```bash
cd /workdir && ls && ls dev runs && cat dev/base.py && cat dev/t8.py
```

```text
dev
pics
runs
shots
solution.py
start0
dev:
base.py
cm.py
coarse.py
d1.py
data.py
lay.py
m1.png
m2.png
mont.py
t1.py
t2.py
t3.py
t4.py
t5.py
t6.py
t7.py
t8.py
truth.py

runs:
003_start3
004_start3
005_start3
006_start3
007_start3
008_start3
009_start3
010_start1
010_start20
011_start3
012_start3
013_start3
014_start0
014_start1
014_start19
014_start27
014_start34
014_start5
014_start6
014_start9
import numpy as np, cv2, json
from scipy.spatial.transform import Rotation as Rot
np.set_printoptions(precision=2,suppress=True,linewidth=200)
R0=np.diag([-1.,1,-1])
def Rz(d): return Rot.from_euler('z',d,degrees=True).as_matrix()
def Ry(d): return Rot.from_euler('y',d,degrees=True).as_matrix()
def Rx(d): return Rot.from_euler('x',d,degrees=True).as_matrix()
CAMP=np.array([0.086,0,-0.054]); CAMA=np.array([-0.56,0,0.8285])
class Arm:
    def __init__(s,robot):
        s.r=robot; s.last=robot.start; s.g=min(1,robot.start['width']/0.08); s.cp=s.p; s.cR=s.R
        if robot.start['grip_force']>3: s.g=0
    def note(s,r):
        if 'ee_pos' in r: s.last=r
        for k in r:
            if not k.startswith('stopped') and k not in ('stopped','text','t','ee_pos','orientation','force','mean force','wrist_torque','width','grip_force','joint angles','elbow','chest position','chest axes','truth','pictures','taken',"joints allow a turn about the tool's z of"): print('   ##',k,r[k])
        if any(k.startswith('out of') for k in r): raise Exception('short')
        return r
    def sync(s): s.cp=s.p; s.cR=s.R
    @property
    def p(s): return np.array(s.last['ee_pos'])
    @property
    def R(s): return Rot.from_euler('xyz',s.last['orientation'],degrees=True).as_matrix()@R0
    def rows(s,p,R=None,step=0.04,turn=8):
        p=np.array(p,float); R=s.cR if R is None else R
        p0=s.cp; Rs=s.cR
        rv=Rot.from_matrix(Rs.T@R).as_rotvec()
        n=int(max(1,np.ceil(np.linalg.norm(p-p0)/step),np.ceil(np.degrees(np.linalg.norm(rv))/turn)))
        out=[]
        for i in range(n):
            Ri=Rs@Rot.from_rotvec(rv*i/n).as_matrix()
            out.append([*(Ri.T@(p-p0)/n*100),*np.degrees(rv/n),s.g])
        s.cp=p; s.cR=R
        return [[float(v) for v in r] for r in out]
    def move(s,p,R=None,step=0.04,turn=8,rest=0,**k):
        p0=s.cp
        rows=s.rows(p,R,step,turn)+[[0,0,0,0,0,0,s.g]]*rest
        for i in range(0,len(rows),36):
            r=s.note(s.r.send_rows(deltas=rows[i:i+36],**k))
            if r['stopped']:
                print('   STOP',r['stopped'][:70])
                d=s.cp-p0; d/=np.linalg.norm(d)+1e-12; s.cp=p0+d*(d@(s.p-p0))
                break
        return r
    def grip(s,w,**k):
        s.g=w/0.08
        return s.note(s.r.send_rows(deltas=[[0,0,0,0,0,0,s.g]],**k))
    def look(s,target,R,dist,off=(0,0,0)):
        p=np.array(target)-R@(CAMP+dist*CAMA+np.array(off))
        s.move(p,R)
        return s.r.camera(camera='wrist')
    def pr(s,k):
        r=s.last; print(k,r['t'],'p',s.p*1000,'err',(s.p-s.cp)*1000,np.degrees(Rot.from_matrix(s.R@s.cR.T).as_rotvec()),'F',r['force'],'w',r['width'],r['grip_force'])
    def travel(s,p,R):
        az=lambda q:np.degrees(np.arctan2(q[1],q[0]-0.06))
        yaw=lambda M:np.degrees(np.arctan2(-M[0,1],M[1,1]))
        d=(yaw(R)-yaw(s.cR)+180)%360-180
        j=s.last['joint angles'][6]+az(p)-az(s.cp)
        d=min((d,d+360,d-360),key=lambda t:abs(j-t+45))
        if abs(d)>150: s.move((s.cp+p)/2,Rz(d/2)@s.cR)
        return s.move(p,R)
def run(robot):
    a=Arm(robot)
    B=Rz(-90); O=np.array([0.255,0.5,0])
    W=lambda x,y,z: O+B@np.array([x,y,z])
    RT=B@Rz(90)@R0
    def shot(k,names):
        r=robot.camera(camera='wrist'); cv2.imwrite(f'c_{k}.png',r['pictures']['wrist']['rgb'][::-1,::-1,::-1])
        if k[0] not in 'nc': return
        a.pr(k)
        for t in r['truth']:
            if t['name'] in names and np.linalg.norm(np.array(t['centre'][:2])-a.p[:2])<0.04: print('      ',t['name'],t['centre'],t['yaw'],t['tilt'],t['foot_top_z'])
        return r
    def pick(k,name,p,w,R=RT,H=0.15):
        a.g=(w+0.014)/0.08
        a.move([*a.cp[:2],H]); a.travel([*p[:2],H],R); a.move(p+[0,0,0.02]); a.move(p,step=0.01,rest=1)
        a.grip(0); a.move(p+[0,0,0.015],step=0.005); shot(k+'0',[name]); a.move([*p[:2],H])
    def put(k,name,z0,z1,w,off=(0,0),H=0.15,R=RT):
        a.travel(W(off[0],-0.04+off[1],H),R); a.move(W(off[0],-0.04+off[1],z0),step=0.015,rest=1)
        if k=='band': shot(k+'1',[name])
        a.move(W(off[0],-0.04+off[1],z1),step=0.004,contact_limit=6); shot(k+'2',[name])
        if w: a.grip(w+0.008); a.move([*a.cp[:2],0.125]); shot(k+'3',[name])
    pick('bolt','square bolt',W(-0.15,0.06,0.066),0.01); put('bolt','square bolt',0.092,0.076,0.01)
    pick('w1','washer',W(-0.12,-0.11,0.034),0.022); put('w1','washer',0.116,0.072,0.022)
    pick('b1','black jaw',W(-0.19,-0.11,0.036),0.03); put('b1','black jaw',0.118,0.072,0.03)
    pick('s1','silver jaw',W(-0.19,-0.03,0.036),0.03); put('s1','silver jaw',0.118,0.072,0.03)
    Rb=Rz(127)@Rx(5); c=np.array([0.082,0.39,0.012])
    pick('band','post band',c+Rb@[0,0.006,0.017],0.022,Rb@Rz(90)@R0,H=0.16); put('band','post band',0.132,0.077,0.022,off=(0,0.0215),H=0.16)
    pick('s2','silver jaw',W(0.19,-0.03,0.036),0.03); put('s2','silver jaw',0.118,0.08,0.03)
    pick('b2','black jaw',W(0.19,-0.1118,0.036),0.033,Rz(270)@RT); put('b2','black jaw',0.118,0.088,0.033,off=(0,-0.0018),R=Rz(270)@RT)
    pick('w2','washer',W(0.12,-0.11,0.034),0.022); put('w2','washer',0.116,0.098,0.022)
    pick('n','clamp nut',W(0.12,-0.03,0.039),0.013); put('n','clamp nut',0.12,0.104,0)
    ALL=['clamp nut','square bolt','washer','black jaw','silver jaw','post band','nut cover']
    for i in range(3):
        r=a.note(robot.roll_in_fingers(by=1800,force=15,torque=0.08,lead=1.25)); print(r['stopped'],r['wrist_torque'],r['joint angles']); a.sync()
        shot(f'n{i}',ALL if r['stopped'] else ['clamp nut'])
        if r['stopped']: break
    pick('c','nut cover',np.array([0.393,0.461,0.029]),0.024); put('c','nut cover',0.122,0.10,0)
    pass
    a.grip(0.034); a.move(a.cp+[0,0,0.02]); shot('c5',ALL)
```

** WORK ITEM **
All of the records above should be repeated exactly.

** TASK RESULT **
```bash
cd /workdir && ls && ls dev runs && cat dev/base.py && cat dev/t8.py
```

```text
dev
pics
runs
shots
solution.py
start0
dev:
base.py
cm.py
coarse.py
d1.py
data.py
lay.py
m1.png
m2.png
mont.py
t1.py
t2.py
t3.py
t4.py
t5.py
t6.py
t7.py
t8.py
truth.py

runs:
003_start3
004_start3
005_start3
006_start3
007_start3
008_start3
009_start3
010_start1
010_start20
011_start3
012_start3
013_start3
014_start0
014_start1
014_start19
014_start27
014_start34
014_start5
014_start6
014_start9
import numpy as np, cv2, json
from scipy.spatial.transform import Rotation as Rot
np.set_printoptions(precision=2,suppress=True,linewidth=200)
R0=np.diag([-1.,1,-1])
def Rz(d): return Rot.from_euler('z',d,degrees=True).as_matrix()
def Ry(d): return Rot.from_euler('y',d,degrees=True).as_matrix()
def Rx(d): return Rot.from_euler('x',d,degrees=True).as_matrix()
CAMP=np.array([0.086,0,-0.054]); CAMA=np.array([-0.56,0,0.8285])
class Arm:
    def __init__(s,robot):
        s.r=robot; s.last=robot.start; s.g=min(1,robot.start['width']/0.08); s.cp=s.p; s.cR=s.R
        if robot.start['grip_force']>3: s.g=0
    def note(s,r):
        if 'ee_pos' in r: s.last=r
        for k in r:
            if not k.startswith('stopped') and k not in ('stopped','text','t','ee_pos','orientation','force','mean force','wrist_torque','width','grip_force','joint angles','elbow','chest position','chest axes','truth','pictures','taken',"joints allow a turn about the tool's z of"): print('   ##',k,r[k])
        if any(k.startswith('out of') for k in r): raise Exception('short')
        return r
    def sync(s): s.cp=s.p; s.cR=s.R
    @property
    def p(s): return np.array(s.last['ee_pos'])
    @property
    def R(s): return Rot.from_euler('xyz',s.last['orientation'],degrees=True).as_matrix()@R0
    def rows(s,p,R=None,step=0.04,turn=8):
        p=np.array(p,float); R=s.cR if R is None else R
        p0=s.cp; Rs=s.cR
        rv=Rot.from_matrix(Rs.T@R).as_rotvec()
        n=int(max(1,np.ceil(np.linalg.norm(p-p0)/step),np.ceil(np.degrees(np.linalg.norm(rv))/turn)))
        out=[]
        for i in range(n):
            Ri=Rs@Rot.from_rotvec(rv*i/n).as_matrix()
            out.append([*(Ri.T@(p-p0)/n*100),*np.degrees(rv/n),s.g])
        s.cp=p; s.cR=R
        return [[float(v) for v in r] for r in out]
    def move(s,p,R=None,step=0.04,turn=8,rest=0,**k):
        p0=s.cp
        rows=s.rows(p,R,step,turn)+[[0,0,0,0,0,0,s.g]]*rest
        for i in range(0,len(rows),36):
            r=s.note(s.r.send_rows(deltas=rows[i:i+36],**k))
            if r['stopped']:
                print('   STOP',r['stopped'][:70])
                d=s.cp-p0; d/=np.linalg.norm(d)+1e-12; s.cp=p0+d*(d@(s.p-p0))
                break
        return r
    def grip(s,w,**k):
        s.g=w/0.08
        return s.note(s.r.send_rows(deltas=[[0,0,0,0,0,0,s.g]],**k))
    def look(s,target,R,dist,off=(0,0,0)):
        p=np.array(target)-R@(CAMP+dist*CAMA+np.array(off))
        s.move(p,R)
        return s.r.camera(camera='wrist')
    def pr(s,k):
        r=s.last; print(k,r['t'],'p',s.p*1000,'err',(s.p-s.cp)*1000,np.degrees(Rot.from_matrix(s.R@s.cR.T).as_rotvec()),'F',r['force'],'w',r['width'],r['grip_force'])
    def travel(s,p,R):
        az=lambda q:np.degrees(np.arctan2(q[1],q[0]-0.06))
        yaw=lambda M:np.degrees(np.arctan2(-M[0,1],M[1,1]))
        d=(yaw(R)-yaw(s.cR)+180)%360-180
        j=s.last['joint angles'][6]+az(p)-az(s.cp)
        d=min((d,d+360,d-360),key=lambda t:abs(j-t+45))
        if abs(d)>150: s.move((s.cp+p)/2,Rz(d/2)@s.cR)
        return s.move(p,R)
def run(robot):
    a=Arm(robot)
    B=Rz(-90); O=np.array([0.255,0.5,0])
    W=lambda x,y,z: O+B@np.array([x,y,z])
    RT=B@Rz(90)@R0
    def shot(k,names):
        r=robot.camera(camera='wrist'); cv2.imwrite(f'c_{k}.png',r['pictures']['wrist']['rgb'][::-1,::-1,::-1])
        if k[0] not in 'nc': return
        a.pr(k)
        for t in r['truth']:
            if t['name'] in names and np.linalg.norm(np.array(t['centre'][:2])-a.p[:2])<0.04: print('      ',t['name'],t['centre'],t['yaw'],t['tilt'],t['foot_top_z'])
        return r
    def pick(k,name,p,w,R=RT,H=0.15):
        a.g=(w+0.014)/0.08
        a.move([*a.cp[:2],H]); a.travel([*p[:2],H],R); a.move(p+[0,0,0.02]); a.move(p,step=0.01,rest=1)
        a.grip(0); a.move(p+[0,0,0.015],step=0.005); shot(k+'0',[name]); a.move([*p[:2],H])
    def put(k,name,z0,z1,w,off=(0,0),H=0.15,R=RT):
        a.travel(W(off[0],-0.04+off[1],H),R); a.move(W(off[0],-0.04+off[1],z0),step=0.015,rest=1)
        if k=='band': shot(k+'1',[name])
        a.move(W(off[0],-0.04+off[1],z1),step=0.004,contact_limit=6); shot(k+'2',[name])
        if w: a.grip(w+0.008); a.move([*a.cp[:2],0.125]); shot(k+'3',[name])
    pick('bolt','square bolt',W(-0.15,0.06,0.066),0.01); put('bolt','square bolt',0.092,0.076,0.01)
    pick('w1','washer',W(-0.12,-0.11,0.034),0.022); put('w1','washer',0.116,0.072,0.022)
    pick('b1','black jaw',W(-0.19,-0.11,0.036),0.03); put('b1','black jaw',0.118,0.072,0.03)
    pick('s1','silver jaw',W(-0.19,-0.03,0.036),0.03); put('s1','silver jaw',0.118,0.072,0.03)
    Rb=Rz(127)@Rx(5); c=np.array([0.082,0.39,0.012])
    pick('band','post band',c+Rb@[0,0.006,0.017],0.022,Rb@Rz(90)@R0,H=0.16); put('band','post band',0.132,0.077,0.022,off=(0,0.0215),H=0.16)
    pick('s2','silver jaw',W(0.19,-0.03,0.036),0.03); put('s2','silver jaw',0.118,0.08,0.03)
    pick('b2','black jaw',W(0.19,-0.1118,0.036),0.033,Rz(270)@RT); put('b2','black jaw',0.118,0.088,0.033,off=(0,-0.0018),R=Rz(270)@RT)
    pick('w2','washer',W(0.12,-0.11,0.034),0.022); put('w2','washer',0.116,0.098,0.022)
    pick('n','clamp nut',W(0.12,-0.03,0.039),0.013); put('n','clamp nut',0.12,0.104,0)
    ALL=['clamp nut','square bolt','washer','black jaw','silver jaw','post band','nut cover']
    for i in range(3):
        r=a.note(robot.roll_in_fingers(by=1800,force=15,torque=0.08,lead=1.25)); print(r['stopped'],r['wrist_torque'],r['joint angles']); a.sync()
        shot(f'n{i}',ALL if r['stopped'] else ['clamp nut'])
        if r['stopped']: break
    pick('c','nut cover',np.array([0.393,0.461,0.029]),0.024); put('c','nut cover',0.122,0.10,0)
    pass
    a.grip(0.034); a.move(a.cp+[0,0,0.02]); shot('c5',ALL)
```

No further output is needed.